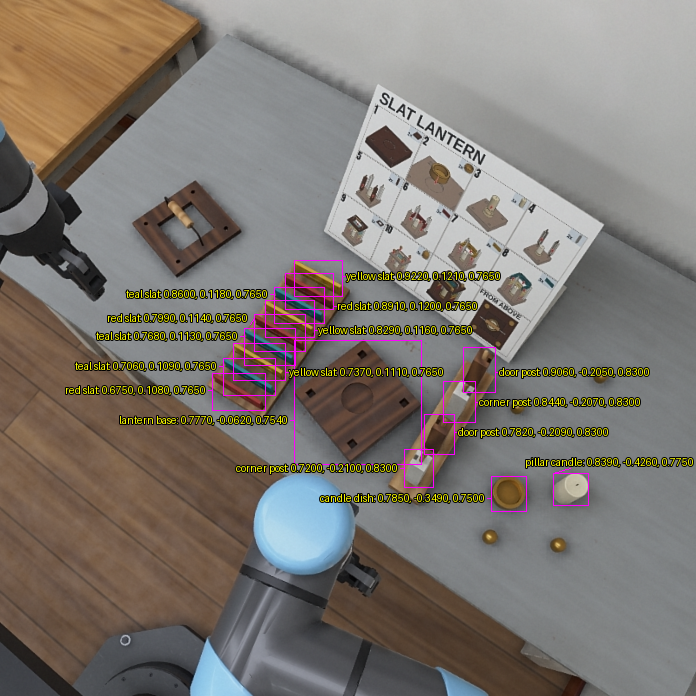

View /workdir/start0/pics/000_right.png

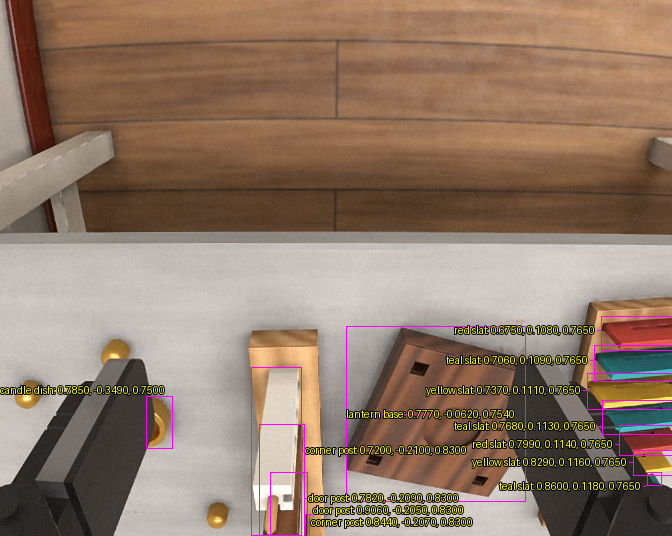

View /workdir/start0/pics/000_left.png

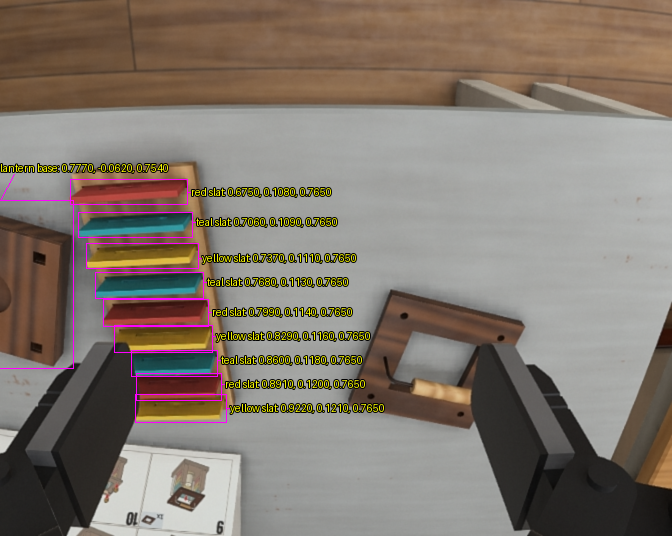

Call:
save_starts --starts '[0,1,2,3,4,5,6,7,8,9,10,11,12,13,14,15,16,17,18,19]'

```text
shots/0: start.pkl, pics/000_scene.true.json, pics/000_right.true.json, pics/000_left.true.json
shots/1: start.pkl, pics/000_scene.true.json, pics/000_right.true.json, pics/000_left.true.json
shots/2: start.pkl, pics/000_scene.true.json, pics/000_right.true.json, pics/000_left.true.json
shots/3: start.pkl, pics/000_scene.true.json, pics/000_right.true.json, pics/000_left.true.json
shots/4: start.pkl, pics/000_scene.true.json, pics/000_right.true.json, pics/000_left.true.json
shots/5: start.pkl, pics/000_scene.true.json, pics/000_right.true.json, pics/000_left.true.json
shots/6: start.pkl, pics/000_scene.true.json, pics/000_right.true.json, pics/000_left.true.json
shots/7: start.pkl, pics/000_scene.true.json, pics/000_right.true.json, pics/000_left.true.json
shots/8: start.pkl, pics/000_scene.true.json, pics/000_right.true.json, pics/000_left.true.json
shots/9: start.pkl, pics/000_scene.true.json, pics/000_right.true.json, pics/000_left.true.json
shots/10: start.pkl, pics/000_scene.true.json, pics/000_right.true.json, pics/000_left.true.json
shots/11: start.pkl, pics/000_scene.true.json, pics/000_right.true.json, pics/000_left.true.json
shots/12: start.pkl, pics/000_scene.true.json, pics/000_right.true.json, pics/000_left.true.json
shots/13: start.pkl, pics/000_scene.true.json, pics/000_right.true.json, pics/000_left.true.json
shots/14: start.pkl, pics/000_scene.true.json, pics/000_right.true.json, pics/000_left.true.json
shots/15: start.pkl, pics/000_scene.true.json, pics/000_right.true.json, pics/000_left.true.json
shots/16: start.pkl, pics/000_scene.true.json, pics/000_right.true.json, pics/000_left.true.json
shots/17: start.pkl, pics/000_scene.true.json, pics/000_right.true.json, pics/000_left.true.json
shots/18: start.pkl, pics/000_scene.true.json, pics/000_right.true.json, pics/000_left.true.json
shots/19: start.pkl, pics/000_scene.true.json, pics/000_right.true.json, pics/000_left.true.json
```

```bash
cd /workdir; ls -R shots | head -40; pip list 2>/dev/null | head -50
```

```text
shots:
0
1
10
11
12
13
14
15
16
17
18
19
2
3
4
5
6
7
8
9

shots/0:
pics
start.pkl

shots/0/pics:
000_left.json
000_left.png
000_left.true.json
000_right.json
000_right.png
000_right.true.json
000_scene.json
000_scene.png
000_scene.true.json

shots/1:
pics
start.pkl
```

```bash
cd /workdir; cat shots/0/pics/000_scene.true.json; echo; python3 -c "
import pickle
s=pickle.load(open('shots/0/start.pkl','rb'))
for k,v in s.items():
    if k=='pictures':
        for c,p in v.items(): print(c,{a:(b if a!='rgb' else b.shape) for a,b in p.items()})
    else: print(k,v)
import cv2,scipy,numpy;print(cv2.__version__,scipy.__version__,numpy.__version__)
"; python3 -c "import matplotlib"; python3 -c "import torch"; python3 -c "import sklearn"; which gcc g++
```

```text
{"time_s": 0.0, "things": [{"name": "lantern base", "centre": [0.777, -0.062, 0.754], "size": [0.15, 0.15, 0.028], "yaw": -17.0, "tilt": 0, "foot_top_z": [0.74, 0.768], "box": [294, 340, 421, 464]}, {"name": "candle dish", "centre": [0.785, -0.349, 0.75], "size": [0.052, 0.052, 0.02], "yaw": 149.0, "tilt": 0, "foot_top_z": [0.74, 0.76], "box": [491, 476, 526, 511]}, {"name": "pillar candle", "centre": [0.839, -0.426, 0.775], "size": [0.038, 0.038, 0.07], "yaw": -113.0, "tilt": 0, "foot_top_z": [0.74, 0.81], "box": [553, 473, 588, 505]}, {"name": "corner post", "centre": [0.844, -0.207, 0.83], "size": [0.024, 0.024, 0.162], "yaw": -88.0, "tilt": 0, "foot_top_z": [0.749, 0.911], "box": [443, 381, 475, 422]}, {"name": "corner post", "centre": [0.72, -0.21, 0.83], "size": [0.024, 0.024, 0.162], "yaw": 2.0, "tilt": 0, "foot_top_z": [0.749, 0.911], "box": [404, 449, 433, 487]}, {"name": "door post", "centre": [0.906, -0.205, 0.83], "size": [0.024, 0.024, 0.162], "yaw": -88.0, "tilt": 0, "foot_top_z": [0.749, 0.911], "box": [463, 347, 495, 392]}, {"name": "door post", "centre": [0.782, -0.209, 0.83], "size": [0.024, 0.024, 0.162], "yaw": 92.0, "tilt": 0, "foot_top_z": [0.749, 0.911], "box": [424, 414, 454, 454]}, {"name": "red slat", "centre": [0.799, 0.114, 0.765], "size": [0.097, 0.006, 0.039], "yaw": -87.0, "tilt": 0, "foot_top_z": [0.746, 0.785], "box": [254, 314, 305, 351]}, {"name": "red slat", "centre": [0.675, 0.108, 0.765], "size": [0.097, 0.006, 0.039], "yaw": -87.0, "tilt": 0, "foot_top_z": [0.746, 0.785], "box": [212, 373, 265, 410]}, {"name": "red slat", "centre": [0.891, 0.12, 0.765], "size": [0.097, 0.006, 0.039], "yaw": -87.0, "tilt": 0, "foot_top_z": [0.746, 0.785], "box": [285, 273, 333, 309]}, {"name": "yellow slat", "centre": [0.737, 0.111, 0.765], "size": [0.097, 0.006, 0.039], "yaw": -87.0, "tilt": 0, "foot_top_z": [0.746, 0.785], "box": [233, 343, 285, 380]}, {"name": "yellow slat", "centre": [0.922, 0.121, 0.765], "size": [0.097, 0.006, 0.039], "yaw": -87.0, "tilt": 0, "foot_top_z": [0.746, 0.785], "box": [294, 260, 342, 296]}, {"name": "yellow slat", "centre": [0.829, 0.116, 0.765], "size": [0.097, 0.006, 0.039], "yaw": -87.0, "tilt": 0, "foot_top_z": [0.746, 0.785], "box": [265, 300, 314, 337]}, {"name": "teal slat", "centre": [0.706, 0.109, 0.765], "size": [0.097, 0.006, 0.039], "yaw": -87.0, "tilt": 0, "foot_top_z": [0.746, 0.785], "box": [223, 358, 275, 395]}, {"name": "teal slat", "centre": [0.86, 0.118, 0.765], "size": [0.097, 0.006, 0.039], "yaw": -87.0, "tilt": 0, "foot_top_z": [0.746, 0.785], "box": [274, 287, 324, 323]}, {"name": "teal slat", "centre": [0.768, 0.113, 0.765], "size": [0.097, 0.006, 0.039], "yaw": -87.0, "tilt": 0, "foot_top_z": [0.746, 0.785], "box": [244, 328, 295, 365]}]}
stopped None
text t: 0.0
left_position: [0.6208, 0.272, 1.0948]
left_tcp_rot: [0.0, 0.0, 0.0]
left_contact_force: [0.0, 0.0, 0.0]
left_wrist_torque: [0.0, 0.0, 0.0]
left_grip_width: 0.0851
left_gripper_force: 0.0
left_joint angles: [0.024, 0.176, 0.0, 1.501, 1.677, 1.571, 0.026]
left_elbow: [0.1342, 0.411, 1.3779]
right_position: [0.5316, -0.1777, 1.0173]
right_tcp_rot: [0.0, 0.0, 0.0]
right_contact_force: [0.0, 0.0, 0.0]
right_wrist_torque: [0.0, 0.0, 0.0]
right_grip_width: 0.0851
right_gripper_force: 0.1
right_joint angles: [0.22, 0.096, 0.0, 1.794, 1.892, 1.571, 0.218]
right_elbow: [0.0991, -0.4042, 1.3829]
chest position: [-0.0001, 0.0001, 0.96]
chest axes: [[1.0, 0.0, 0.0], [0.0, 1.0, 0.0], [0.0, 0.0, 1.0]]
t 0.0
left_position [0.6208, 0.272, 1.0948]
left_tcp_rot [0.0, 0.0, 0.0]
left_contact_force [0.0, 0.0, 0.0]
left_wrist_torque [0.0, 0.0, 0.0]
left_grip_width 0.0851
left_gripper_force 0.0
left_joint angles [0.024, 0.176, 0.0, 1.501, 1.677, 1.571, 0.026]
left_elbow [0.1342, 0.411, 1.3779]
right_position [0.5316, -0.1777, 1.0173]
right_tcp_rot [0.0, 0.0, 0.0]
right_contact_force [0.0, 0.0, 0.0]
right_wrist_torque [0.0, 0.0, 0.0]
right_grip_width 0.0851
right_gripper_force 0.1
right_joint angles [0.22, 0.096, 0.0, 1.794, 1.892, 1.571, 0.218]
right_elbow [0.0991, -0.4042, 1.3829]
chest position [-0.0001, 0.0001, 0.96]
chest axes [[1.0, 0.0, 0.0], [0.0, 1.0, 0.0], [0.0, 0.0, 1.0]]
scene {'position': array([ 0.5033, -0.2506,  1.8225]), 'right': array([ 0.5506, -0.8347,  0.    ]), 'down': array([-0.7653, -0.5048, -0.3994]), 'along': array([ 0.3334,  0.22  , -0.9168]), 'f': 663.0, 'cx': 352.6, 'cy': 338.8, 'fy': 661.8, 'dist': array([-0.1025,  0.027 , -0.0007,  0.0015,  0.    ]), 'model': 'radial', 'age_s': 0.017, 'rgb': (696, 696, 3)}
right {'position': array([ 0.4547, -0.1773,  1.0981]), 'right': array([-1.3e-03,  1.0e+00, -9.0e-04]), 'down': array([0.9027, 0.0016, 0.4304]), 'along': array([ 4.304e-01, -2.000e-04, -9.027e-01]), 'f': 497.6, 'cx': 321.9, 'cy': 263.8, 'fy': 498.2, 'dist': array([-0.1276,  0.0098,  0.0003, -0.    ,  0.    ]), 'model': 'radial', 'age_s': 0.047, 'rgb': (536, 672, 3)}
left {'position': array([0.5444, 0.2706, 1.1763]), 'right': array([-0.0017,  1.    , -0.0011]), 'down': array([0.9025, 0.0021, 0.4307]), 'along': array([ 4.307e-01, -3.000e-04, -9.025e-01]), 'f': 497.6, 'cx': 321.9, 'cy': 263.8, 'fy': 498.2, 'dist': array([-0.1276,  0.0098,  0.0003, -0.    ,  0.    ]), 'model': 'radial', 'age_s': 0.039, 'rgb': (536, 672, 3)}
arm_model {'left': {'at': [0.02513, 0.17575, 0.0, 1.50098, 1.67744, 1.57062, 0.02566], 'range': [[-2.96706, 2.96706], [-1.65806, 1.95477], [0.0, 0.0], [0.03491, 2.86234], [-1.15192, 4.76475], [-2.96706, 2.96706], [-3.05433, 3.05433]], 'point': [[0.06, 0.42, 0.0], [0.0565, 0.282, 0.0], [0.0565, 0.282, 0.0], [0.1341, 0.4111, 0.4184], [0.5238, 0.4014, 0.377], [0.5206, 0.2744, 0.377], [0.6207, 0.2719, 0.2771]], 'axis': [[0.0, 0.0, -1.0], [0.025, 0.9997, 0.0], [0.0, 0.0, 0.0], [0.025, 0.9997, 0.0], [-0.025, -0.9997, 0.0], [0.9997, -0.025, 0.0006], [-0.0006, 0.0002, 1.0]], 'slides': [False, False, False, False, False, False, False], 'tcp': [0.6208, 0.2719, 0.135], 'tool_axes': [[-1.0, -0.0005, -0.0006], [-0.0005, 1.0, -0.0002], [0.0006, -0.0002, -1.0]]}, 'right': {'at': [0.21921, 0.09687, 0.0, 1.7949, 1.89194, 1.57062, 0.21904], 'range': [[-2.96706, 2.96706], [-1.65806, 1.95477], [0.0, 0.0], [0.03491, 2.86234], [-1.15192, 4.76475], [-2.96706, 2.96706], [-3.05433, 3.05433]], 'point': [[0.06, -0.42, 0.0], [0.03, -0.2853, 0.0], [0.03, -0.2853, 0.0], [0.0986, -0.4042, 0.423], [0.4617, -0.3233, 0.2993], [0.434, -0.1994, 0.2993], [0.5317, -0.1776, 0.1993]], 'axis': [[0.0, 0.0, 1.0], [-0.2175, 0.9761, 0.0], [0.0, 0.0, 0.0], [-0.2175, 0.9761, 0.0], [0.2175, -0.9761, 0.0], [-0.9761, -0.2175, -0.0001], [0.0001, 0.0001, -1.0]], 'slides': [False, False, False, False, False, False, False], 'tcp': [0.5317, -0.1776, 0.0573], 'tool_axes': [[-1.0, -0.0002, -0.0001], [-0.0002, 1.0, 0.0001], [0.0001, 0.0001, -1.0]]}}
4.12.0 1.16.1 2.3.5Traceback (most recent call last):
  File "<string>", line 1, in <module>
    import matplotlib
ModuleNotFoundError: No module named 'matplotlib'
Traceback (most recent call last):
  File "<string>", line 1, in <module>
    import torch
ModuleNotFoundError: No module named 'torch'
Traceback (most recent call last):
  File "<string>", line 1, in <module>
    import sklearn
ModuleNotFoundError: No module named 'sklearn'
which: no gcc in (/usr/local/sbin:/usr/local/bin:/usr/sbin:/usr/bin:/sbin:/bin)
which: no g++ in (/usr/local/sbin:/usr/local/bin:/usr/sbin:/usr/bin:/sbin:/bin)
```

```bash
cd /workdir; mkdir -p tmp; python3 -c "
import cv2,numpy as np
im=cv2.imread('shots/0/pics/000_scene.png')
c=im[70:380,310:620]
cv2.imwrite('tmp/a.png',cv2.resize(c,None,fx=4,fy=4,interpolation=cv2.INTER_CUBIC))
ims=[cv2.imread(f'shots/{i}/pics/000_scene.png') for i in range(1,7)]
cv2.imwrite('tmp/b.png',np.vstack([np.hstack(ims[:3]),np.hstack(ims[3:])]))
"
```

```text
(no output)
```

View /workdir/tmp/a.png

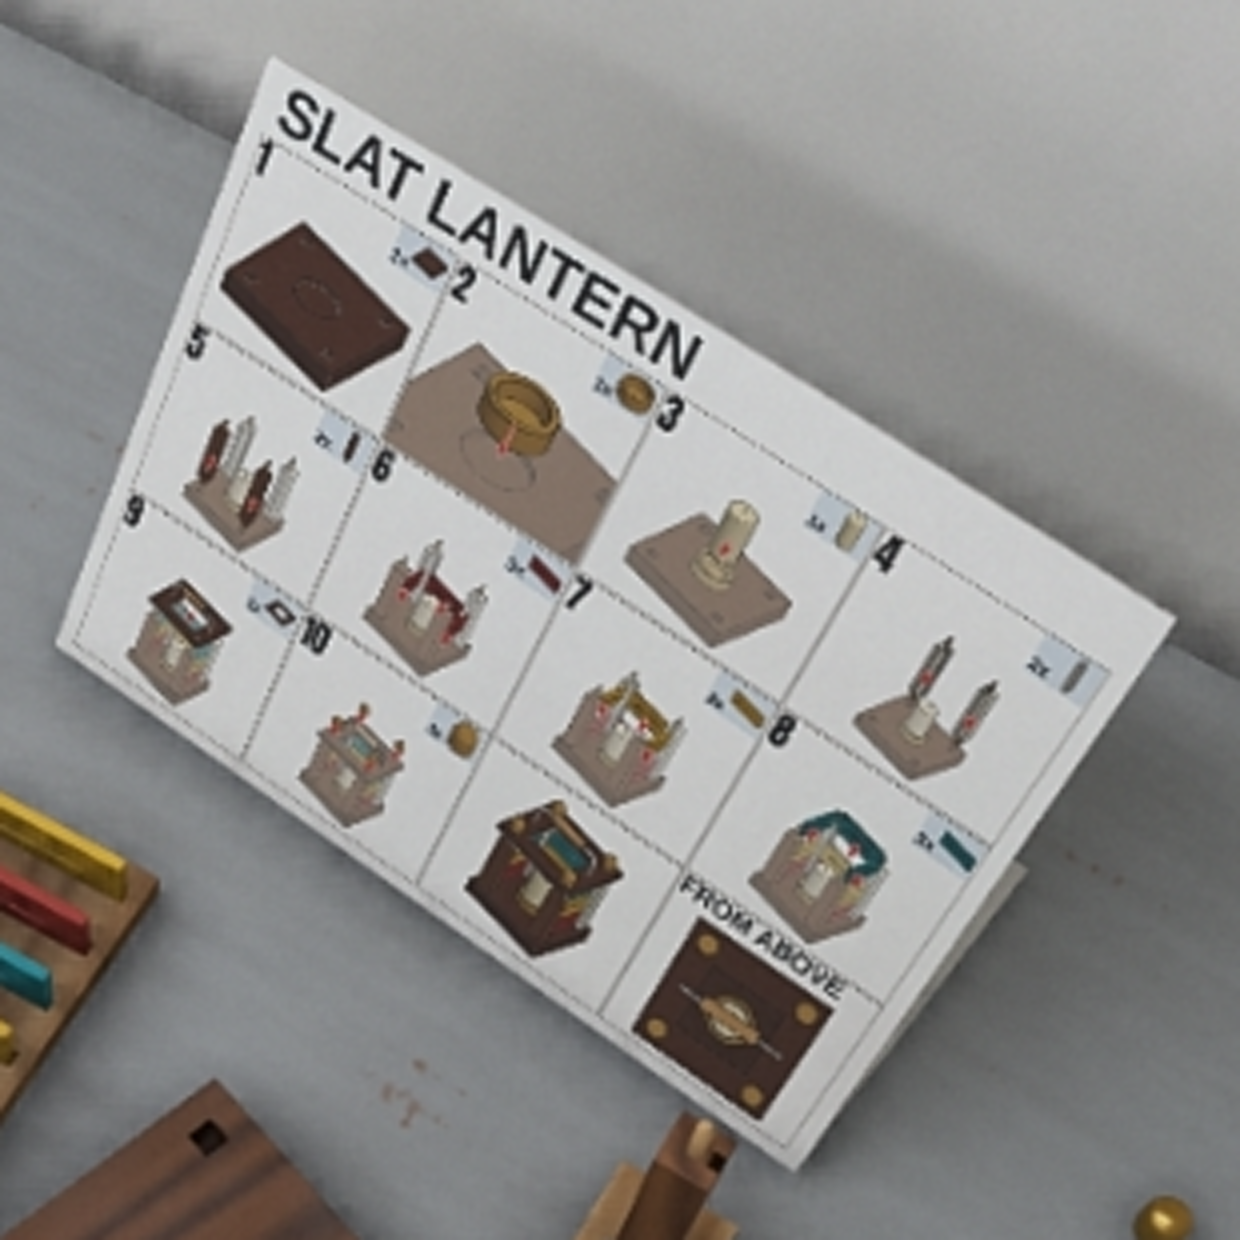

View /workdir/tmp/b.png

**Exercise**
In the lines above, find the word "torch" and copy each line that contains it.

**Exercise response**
"; python3 -c "import matplotlib"; python3 -c "import torch"; python3 -c "import sklearn"; which gcc g++
    import torch
ModuleNotFoundError: No module named 'torch'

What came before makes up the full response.